Cervical cancer poses a peculiar logistical threat to Indian women. Treatment is not widely available; the Pap test is, essentially, non-existent for most Indian women. It is too expensive, requires human expertise and sophisticated laboratory equipment and necessitates a regimen of follow up that is, in everyday life, impossible to adhere to. That is why cervical cancer is often detected in India at a very late stage. What could have been treated earlier is left neglected and ignored. There is an appalling lack of screening facilities for cervical cancer, in our country, and even a serious lack of awareness, regarding the vital importance of screening. Primary health outlets also need to be equipped with fast detection kits to identify the HPV virus. What hasn't helped is India's demography. This is a young country; one-third of its people (a full 440 million) are below 18 years of age. Two of five women in the 20-24 years age group are married by 18. Twenty-seven million babies are born in India every year. Fifteen per cent of them arrive to mothers aged between 15 years and 19 years . This demographic is also most at risk to cervical cancer. When cervical cancer hits a young woman, and kills her decades before her time, she is still a young mother, raising children. The consequences can be imagined. Entire families can be destroyed. In days gone by, vaccines made it to the "market" in western countries shortly after development but the lag period before they reached the third world was much longer. The Hepatitis B vaccine came to India a full 20 years after it was developed. Such long gaps are not just undesirable, they are downright criminal. That is why it is essential that our government and public health leaders recognise the burning need to fight this health challenge. This is not just a health or social issue but also a meaningful one for our economic growth and development. If we can prevent cervical cancer and add healthy women to the workforce - and, in turn, empower women, reduce inequities and strengthen families - we will be laying the foundations of equitable and sustainable and inclusive development.

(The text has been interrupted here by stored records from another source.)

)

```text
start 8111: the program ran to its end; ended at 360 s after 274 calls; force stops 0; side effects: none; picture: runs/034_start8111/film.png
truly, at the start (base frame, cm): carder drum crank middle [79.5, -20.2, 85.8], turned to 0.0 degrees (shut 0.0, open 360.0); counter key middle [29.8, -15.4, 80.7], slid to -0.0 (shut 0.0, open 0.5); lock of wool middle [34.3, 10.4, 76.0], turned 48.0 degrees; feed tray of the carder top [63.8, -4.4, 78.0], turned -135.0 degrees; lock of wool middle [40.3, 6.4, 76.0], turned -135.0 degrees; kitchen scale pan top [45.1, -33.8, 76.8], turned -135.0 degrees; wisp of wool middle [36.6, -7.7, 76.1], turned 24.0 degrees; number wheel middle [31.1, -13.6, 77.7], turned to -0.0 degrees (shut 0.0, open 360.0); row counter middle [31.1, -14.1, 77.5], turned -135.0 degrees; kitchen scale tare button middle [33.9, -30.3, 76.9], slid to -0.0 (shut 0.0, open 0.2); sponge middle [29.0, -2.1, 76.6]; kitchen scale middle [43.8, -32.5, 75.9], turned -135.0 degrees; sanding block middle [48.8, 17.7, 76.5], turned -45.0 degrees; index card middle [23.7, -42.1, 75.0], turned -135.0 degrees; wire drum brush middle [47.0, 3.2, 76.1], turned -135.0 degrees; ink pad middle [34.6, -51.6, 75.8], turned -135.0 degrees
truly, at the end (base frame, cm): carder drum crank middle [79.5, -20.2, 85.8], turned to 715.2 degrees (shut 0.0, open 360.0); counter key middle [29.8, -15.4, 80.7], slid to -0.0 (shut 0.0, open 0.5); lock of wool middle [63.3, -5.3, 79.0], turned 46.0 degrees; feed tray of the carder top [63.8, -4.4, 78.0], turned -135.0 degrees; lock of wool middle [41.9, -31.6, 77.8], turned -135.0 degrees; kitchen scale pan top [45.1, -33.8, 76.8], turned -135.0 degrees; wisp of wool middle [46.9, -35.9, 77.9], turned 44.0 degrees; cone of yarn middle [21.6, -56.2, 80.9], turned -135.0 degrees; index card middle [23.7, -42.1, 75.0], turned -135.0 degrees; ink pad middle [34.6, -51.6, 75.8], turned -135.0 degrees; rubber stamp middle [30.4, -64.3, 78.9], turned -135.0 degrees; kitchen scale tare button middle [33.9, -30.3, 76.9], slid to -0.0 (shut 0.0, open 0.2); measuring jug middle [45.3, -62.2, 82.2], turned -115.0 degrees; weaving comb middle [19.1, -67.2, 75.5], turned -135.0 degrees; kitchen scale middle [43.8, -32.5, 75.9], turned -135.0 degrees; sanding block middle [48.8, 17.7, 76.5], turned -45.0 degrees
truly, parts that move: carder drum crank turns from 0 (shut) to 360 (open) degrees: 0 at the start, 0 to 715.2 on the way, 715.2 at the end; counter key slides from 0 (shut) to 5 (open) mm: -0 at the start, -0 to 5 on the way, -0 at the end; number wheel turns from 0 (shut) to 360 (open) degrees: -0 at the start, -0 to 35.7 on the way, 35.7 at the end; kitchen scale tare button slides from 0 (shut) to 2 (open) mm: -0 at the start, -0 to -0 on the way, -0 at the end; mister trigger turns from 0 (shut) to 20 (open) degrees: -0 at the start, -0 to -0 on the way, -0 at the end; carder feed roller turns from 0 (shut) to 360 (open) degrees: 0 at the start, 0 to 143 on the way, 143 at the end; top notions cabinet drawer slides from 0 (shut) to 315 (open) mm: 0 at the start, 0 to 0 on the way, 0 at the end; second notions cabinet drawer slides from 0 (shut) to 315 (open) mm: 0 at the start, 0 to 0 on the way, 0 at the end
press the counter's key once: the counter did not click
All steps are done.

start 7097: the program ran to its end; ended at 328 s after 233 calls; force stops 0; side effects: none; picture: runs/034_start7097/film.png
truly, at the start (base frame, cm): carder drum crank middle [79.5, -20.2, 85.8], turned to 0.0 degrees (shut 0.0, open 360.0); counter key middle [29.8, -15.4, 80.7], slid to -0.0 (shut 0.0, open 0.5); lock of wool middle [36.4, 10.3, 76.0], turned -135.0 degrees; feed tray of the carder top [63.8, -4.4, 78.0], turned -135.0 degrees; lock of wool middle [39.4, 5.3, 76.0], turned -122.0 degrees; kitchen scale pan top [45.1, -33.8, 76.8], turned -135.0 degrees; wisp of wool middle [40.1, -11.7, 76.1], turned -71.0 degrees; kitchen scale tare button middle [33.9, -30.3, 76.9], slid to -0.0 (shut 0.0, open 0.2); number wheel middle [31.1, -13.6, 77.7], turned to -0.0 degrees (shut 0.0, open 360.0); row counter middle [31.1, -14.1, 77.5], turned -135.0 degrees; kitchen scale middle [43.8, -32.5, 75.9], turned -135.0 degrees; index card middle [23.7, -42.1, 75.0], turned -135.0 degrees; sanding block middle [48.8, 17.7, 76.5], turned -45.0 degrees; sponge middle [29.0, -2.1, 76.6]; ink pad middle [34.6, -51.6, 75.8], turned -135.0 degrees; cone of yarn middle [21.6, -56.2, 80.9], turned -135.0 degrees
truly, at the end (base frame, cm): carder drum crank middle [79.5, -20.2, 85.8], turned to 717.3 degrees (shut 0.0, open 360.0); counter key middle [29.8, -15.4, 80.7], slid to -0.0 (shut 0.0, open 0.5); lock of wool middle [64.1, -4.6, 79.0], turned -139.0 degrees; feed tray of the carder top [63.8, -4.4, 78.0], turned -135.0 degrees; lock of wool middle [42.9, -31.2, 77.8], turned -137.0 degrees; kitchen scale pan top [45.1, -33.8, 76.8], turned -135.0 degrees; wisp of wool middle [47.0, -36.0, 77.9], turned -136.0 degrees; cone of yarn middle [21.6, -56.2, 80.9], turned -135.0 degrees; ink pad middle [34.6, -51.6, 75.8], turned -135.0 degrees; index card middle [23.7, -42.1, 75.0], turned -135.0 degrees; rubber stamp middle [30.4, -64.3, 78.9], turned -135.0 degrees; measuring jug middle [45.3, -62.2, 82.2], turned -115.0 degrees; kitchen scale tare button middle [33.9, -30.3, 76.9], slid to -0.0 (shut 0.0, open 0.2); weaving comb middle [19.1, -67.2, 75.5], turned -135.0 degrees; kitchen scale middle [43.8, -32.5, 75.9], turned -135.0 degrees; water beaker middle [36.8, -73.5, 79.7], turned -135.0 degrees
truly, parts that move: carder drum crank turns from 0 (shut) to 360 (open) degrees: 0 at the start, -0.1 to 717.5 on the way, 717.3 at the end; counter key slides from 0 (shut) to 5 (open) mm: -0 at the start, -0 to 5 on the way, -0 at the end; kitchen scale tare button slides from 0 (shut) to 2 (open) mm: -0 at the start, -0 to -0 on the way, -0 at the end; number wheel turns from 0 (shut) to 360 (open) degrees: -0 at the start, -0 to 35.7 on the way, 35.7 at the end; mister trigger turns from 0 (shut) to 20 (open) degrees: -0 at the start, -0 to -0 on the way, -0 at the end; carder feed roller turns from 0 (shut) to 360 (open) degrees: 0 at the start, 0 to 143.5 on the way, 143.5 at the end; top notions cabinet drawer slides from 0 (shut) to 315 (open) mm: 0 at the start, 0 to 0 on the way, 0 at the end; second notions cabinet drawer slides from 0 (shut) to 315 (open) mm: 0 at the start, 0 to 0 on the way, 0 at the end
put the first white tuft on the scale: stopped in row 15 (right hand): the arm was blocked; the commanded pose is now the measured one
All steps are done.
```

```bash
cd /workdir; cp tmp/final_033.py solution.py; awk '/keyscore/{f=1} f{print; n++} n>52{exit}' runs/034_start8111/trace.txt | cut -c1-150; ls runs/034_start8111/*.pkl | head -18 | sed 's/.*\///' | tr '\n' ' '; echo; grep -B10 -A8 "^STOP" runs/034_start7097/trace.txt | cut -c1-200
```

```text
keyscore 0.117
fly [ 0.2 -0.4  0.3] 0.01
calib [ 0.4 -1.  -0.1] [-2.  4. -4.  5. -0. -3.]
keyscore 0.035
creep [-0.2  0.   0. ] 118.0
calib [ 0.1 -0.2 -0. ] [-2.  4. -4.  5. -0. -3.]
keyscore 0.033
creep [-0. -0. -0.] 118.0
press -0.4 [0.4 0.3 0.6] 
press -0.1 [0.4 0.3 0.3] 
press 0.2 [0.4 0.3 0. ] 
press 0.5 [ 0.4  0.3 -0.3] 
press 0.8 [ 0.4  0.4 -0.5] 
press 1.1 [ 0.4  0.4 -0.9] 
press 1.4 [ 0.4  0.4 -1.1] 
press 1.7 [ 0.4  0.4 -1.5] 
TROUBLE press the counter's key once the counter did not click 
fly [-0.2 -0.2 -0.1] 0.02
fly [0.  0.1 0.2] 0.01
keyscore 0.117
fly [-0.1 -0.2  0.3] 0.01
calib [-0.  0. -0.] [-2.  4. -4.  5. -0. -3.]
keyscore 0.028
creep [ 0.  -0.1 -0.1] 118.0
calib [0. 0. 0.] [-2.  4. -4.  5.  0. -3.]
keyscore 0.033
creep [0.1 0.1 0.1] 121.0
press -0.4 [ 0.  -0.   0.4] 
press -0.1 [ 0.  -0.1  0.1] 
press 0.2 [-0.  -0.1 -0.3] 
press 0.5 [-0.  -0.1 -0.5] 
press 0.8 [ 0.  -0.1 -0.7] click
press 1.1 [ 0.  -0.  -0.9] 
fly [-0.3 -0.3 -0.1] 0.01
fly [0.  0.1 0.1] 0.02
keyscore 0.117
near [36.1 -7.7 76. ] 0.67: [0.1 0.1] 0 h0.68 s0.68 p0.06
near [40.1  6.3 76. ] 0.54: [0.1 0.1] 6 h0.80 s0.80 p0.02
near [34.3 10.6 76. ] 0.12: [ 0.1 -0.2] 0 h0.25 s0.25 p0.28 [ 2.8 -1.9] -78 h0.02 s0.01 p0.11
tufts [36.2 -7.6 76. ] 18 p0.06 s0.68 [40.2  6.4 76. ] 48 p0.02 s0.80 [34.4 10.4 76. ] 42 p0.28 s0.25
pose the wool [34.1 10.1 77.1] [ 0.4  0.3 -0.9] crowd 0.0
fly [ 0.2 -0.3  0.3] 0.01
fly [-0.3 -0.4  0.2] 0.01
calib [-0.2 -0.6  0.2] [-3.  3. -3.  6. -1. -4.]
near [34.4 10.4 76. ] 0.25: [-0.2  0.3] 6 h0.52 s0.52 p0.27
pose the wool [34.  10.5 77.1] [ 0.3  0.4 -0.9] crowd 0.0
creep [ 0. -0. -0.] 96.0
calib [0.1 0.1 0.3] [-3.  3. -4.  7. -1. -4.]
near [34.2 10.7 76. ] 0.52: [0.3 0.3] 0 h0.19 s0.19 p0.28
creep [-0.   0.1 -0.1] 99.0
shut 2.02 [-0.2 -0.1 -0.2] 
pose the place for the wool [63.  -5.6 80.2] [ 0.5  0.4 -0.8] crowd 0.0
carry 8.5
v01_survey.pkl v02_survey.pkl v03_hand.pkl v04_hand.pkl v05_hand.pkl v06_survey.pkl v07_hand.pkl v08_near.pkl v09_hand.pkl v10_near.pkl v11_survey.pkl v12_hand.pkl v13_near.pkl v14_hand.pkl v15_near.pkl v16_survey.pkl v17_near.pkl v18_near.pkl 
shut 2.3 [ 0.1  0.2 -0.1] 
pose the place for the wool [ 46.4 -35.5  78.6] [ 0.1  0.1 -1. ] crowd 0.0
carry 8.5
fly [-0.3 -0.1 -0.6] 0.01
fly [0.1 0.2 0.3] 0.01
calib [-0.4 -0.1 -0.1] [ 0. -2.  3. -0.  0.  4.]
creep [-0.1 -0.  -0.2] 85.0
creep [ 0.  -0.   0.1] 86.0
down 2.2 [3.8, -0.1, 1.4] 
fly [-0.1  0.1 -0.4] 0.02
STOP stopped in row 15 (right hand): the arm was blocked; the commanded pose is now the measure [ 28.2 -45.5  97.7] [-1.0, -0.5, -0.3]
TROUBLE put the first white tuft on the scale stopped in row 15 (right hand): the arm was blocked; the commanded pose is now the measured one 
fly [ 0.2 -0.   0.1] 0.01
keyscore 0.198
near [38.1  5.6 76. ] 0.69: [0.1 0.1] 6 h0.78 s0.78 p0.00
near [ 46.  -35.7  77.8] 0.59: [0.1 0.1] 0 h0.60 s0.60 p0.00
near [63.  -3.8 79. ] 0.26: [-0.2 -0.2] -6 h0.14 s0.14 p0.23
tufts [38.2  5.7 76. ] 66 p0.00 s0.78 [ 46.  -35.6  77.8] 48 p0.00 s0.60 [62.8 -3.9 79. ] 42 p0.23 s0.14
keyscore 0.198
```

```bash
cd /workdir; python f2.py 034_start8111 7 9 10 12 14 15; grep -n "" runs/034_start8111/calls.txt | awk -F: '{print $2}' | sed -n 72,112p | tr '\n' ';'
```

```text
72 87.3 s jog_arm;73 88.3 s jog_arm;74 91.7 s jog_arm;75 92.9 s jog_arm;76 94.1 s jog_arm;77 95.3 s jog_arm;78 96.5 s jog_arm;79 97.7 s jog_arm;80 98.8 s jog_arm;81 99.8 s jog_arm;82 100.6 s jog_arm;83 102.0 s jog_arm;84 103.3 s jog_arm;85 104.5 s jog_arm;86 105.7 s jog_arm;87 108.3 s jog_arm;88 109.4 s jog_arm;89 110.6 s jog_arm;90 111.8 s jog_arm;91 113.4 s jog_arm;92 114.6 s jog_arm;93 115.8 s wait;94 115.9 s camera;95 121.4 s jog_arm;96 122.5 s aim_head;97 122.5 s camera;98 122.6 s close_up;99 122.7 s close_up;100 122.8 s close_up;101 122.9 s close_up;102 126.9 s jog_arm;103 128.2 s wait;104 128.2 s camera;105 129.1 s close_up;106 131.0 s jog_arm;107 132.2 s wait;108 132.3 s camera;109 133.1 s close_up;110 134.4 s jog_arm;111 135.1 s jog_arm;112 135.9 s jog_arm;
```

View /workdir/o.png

To go back to the point with which I began, it is no longer accurate or practical to place economic and health problems, physical and social infrastructure into distinct compartments. The two form a continuum. How quickly India adopts and deploys the new technologies against cervical cancer and other such diseases will be an important test of its commitment to its future.
Jayanthi Natarajan is a Congress MP in the Rajya Sabha and AICC spokesperson.
The views expressed in this column are her own.